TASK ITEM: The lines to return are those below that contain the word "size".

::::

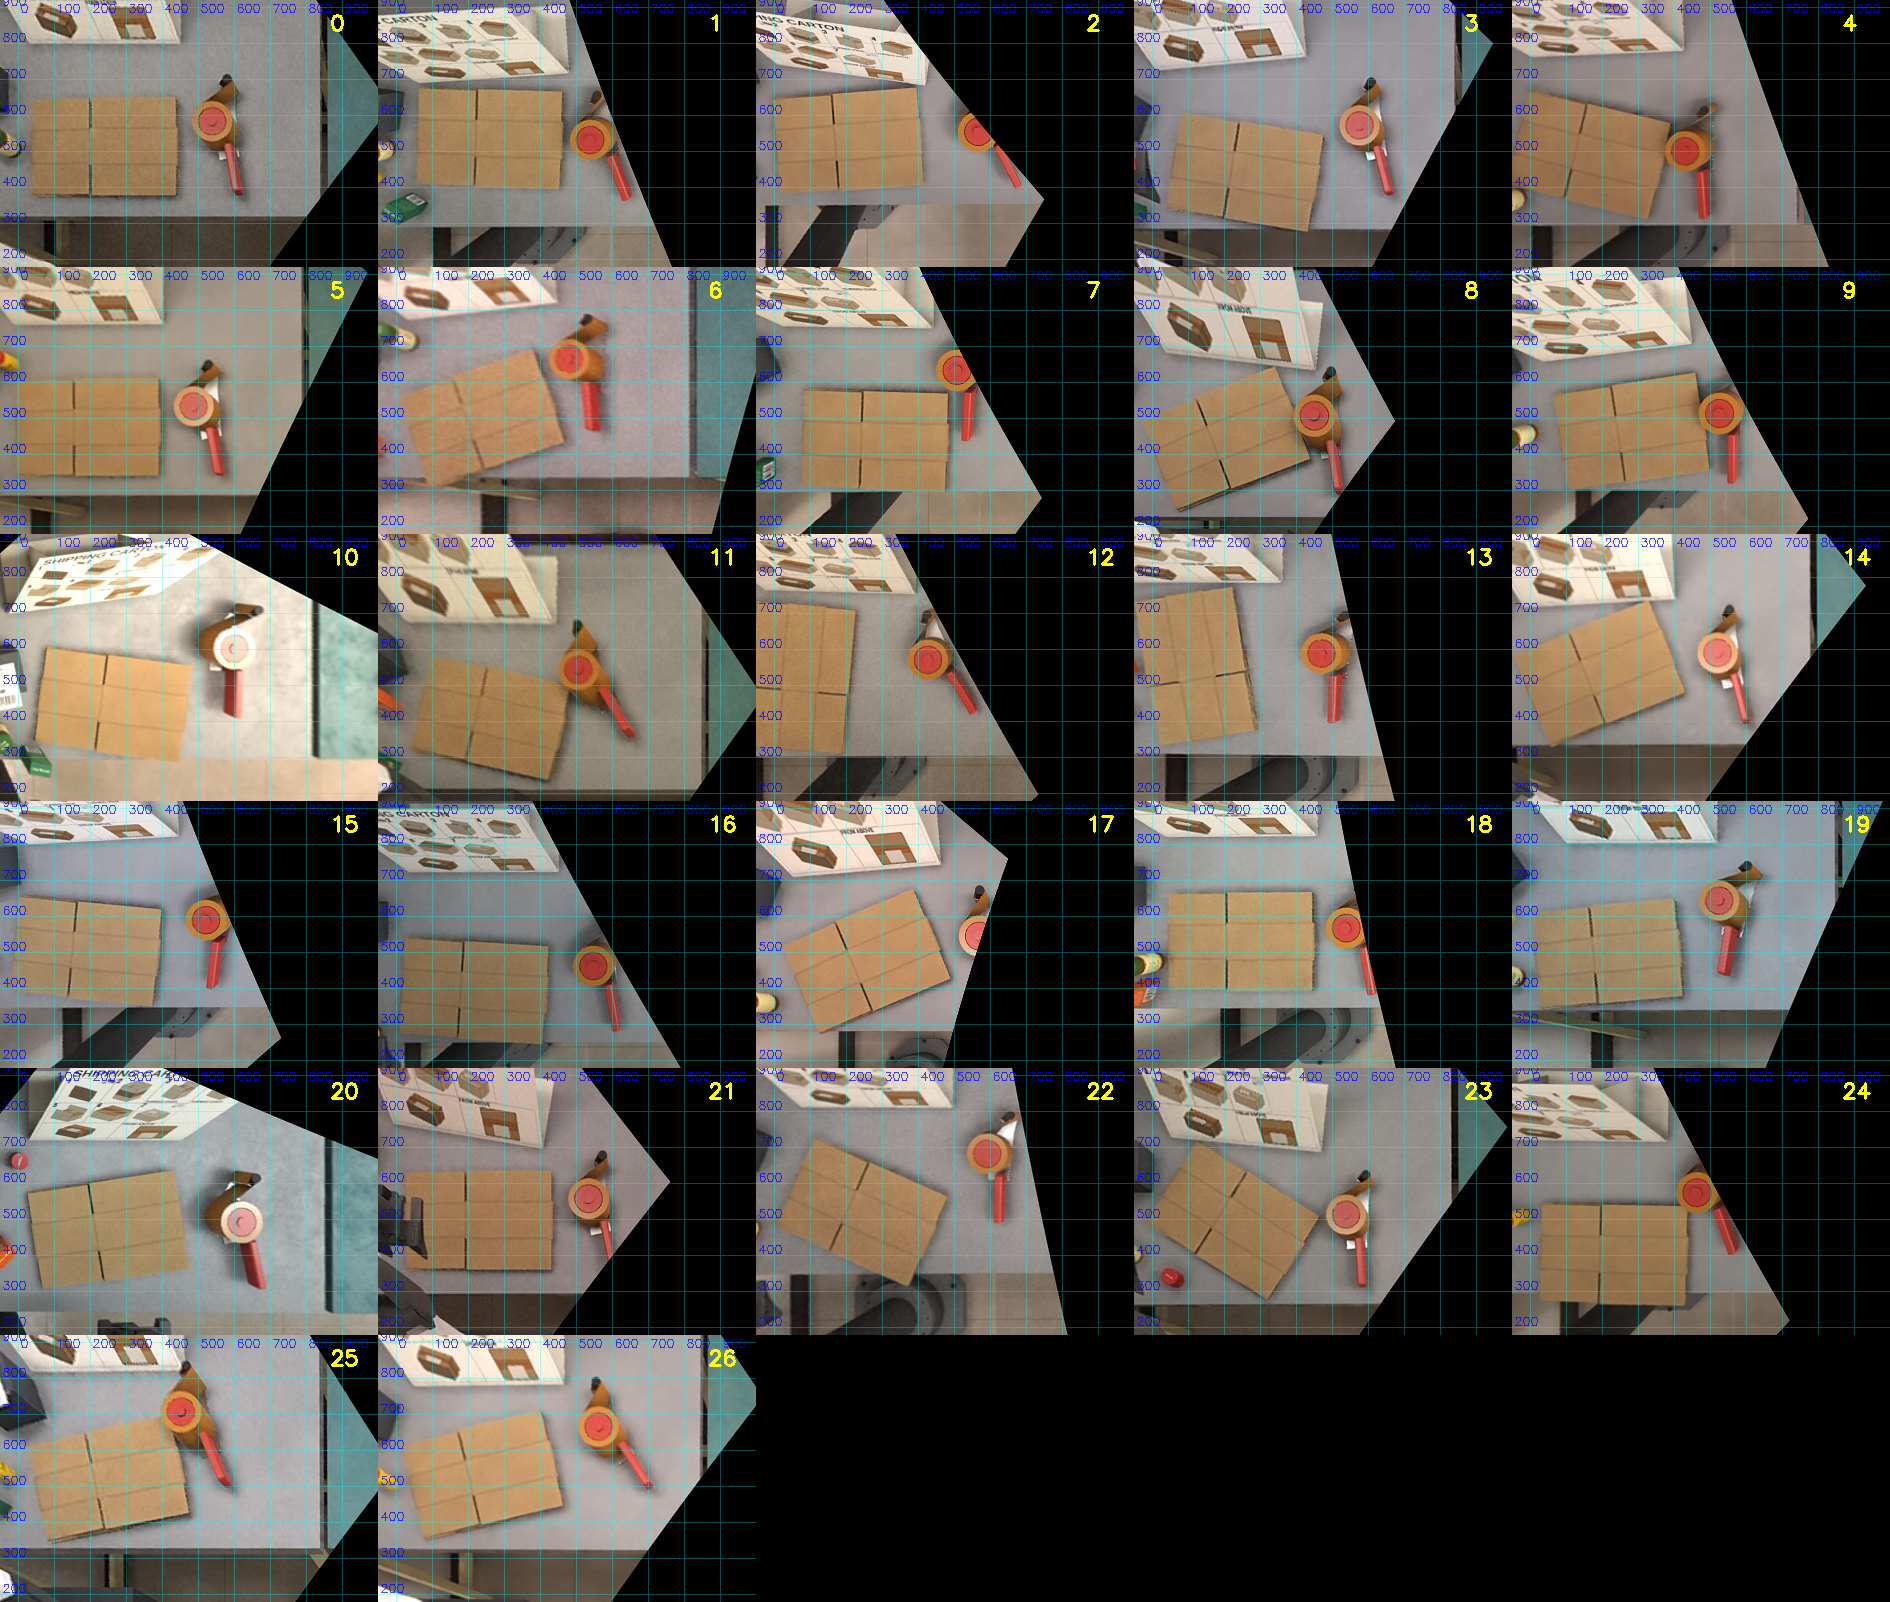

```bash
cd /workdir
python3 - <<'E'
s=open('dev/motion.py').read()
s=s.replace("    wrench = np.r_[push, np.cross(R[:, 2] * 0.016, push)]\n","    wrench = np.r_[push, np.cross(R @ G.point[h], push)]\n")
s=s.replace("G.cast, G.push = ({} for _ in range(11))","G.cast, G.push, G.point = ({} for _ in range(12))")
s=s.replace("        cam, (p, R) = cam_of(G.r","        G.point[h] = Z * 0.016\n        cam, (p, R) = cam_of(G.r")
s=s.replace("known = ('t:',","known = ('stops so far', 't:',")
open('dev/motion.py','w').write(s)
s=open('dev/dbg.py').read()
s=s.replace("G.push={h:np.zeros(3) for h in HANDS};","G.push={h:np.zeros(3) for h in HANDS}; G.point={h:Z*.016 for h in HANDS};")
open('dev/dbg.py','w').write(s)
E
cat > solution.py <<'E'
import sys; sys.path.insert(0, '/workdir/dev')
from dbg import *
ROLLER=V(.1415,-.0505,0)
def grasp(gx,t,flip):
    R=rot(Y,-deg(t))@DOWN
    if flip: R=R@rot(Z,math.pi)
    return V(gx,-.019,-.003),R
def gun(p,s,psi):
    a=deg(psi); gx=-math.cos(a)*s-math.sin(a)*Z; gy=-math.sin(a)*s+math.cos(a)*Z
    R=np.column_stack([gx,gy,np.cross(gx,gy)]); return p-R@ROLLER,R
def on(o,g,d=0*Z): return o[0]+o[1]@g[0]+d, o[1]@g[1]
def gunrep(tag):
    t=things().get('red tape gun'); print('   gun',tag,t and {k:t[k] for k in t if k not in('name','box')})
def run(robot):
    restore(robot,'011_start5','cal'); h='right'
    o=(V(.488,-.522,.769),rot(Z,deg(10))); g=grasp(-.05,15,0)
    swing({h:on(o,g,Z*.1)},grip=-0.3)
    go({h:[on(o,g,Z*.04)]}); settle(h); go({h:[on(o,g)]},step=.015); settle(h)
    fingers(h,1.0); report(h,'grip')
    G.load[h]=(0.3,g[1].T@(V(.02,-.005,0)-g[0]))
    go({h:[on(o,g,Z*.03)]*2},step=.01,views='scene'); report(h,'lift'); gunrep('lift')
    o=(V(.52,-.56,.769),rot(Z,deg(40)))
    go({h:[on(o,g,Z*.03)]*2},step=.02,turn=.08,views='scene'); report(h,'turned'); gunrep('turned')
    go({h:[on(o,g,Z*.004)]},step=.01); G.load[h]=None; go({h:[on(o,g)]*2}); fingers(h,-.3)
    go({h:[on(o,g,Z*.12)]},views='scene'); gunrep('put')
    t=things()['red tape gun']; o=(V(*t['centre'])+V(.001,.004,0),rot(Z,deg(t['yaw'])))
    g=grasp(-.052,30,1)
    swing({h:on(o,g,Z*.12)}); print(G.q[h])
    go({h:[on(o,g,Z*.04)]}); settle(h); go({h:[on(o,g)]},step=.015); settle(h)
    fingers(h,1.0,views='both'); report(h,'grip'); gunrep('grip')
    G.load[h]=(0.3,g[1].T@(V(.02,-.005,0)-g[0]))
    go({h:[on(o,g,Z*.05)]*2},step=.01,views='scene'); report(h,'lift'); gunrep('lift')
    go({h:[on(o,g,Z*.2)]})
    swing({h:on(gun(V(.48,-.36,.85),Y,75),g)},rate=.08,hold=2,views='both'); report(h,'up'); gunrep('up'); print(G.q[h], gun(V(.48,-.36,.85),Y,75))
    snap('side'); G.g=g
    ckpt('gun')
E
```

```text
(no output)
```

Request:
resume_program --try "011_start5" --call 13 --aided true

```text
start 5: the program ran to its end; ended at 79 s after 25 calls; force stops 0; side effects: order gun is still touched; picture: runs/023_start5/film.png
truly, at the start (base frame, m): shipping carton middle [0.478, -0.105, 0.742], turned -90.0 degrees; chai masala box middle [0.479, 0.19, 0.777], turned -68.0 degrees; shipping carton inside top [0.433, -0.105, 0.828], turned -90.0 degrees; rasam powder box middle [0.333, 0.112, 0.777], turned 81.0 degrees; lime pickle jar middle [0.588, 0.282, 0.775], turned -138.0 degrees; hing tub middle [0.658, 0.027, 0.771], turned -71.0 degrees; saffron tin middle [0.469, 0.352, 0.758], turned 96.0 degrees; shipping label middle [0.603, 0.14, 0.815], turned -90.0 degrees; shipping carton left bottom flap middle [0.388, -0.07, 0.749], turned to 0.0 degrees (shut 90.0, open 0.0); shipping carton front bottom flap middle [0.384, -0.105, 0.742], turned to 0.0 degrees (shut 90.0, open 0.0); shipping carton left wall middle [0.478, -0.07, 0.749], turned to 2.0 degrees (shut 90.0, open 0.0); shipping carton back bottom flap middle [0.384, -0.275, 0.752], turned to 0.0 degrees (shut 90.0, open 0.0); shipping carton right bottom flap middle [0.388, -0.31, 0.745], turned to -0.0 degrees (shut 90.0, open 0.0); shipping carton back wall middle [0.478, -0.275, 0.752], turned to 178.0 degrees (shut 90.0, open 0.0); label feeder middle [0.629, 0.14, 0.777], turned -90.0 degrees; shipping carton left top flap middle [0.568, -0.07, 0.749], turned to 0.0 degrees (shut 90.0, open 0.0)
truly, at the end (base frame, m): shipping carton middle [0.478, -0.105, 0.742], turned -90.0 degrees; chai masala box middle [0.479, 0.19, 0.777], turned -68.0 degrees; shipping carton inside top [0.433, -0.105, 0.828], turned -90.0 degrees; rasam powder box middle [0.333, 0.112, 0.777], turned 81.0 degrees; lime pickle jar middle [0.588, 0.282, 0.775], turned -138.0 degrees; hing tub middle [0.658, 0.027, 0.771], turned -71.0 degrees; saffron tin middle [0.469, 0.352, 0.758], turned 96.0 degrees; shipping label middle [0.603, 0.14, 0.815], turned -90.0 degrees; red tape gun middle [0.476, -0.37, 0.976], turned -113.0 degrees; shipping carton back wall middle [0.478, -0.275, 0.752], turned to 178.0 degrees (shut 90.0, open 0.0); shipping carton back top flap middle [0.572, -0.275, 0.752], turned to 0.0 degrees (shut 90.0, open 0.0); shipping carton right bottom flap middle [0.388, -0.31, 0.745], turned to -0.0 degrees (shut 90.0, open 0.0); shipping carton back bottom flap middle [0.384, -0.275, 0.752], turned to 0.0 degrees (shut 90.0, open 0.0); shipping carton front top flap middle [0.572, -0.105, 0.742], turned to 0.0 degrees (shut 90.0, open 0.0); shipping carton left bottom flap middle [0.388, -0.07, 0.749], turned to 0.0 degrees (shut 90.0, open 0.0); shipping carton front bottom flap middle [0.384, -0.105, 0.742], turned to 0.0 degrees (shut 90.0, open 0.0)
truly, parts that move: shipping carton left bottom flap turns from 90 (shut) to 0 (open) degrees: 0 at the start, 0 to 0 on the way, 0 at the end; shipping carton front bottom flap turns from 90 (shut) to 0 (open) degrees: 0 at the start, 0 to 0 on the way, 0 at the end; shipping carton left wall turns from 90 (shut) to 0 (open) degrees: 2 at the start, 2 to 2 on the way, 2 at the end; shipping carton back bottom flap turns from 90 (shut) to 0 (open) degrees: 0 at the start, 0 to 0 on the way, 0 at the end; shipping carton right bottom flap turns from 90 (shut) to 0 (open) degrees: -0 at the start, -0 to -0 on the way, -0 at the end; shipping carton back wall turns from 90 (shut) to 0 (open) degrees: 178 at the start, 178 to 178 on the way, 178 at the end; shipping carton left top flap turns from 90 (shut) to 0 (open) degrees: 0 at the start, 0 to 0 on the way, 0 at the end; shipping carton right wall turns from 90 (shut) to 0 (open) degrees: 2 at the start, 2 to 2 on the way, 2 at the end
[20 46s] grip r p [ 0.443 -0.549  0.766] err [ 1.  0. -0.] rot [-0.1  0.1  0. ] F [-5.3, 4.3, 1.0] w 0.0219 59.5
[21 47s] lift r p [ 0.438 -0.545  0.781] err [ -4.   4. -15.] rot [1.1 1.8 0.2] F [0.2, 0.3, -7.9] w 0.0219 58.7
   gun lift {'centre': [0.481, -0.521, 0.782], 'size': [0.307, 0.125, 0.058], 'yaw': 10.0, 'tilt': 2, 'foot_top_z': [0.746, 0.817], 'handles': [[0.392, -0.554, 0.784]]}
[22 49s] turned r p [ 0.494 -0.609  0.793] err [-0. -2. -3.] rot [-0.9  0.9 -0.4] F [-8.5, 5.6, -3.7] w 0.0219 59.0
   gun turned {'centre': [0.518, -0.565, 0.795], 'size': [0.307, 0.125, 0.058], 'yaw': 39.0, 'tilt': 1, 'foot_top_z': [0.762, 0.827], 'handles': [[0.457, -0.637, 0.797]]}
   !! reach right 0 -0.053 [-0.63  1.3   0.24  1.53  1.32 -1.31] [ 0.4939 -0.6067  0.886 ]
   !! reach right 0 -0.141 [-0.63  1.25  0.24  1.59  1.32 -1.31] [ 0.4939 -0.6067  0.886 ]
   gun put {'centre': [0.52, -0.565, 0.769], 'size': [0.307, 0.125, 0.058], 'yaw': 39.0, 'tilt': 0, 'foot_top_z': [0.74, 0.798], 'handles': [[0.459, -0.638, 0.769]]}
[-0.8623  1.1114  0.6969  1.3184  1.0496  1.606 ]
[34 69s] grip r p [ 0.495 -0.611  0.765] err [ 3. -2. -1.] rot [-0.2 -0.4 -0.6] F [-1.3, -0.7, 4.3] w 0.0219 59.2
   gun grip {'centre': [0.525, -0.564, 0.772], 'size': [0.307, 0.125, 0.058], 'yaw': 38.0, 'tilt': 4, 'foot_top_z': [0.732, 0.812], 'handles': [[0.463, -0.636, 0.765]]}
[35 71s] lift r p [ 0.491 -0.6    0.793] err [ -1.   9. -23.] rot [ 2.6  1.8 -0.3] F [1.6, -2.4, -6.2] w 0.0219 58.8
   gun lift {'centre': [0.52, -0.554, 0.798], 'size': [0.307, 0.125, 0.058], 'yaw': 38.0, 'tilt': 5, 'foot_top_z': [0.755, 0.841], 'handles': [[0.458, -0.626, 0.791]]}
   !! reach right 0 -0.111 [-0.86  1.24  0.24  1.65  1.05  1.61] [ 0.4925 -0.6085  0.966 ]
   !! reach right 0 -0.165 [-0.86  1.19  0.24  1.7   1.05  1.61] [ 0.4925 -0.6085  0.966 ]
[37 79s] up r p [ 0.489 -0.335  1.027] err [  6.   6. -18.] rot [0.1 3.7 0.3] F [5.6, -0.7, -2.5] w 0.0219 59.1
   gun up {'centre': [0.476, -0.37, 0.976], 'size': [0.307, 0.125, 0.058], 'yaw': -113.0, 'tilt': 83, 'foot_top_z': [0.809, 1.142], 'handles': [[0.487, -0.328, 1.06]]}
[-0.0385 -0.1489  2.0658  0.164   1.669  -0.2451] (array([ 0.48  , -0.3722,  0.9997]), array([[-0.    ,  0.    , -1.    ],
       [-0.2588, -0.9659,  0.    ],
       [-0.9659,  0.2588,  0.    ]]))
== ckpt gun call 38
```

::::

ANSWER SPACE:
   gun lift {'centre': [0.481, -0.521, 0.782], 'size': [0.307, 0.125, 0.058], 'yaw': 10.0, 'tilt': 2, 'foot_top_z': [0.746, 0.817], 'handles': [[0.392, -0.554, 0.784]]}
   gun turned {'centre': [0.518, -0.565, 0.795], 'size': [0.307, 0.125, 0.058], 'yaw': 39.0, 'tilt': 1, 'foot_top_z': [0.762, 0.827], 'handles': [[0.457, -0.637, 0.797]]}
   gun put {'centre': [0.52, -0.565, 0.769], 'size': [0.307, 0.125, 0.058], 'yaw': 39.0, 'tilt': 0, 'foot_top_z': [0.74, 0.798], 'handles': [[0.459, -0.638, 0.769]]}
   gun grip {'centre': [0.525, -0.564, 0.772], 'size': [0.307, 0.125, 0.058], 'yaw': 38.0, 'tilt': 4, 'foot_top_z': [0.732, 0.812], 'handles': [[0.463, -0.636, 0.765]]}
   gun lift {'centre': [0.52, -0.554, 0.798], 'size': [0.307, 0.125, 0.058], 'yaw': 38.0, 'tilt': 5, 'foot_top_z': [0.755, 0.841], 'handles': [[0.458, -0.626, 0.791]]}
   gun up {'centre': [0.476, -0.37, 0.976], 'size': [0.307, 0.125, 0.058], 'yaw': -113.0, 'tilt': 83, 'foot_top_z': [0.809, 1.142], 'handles': [[0.487, -0.328, 1.06]]}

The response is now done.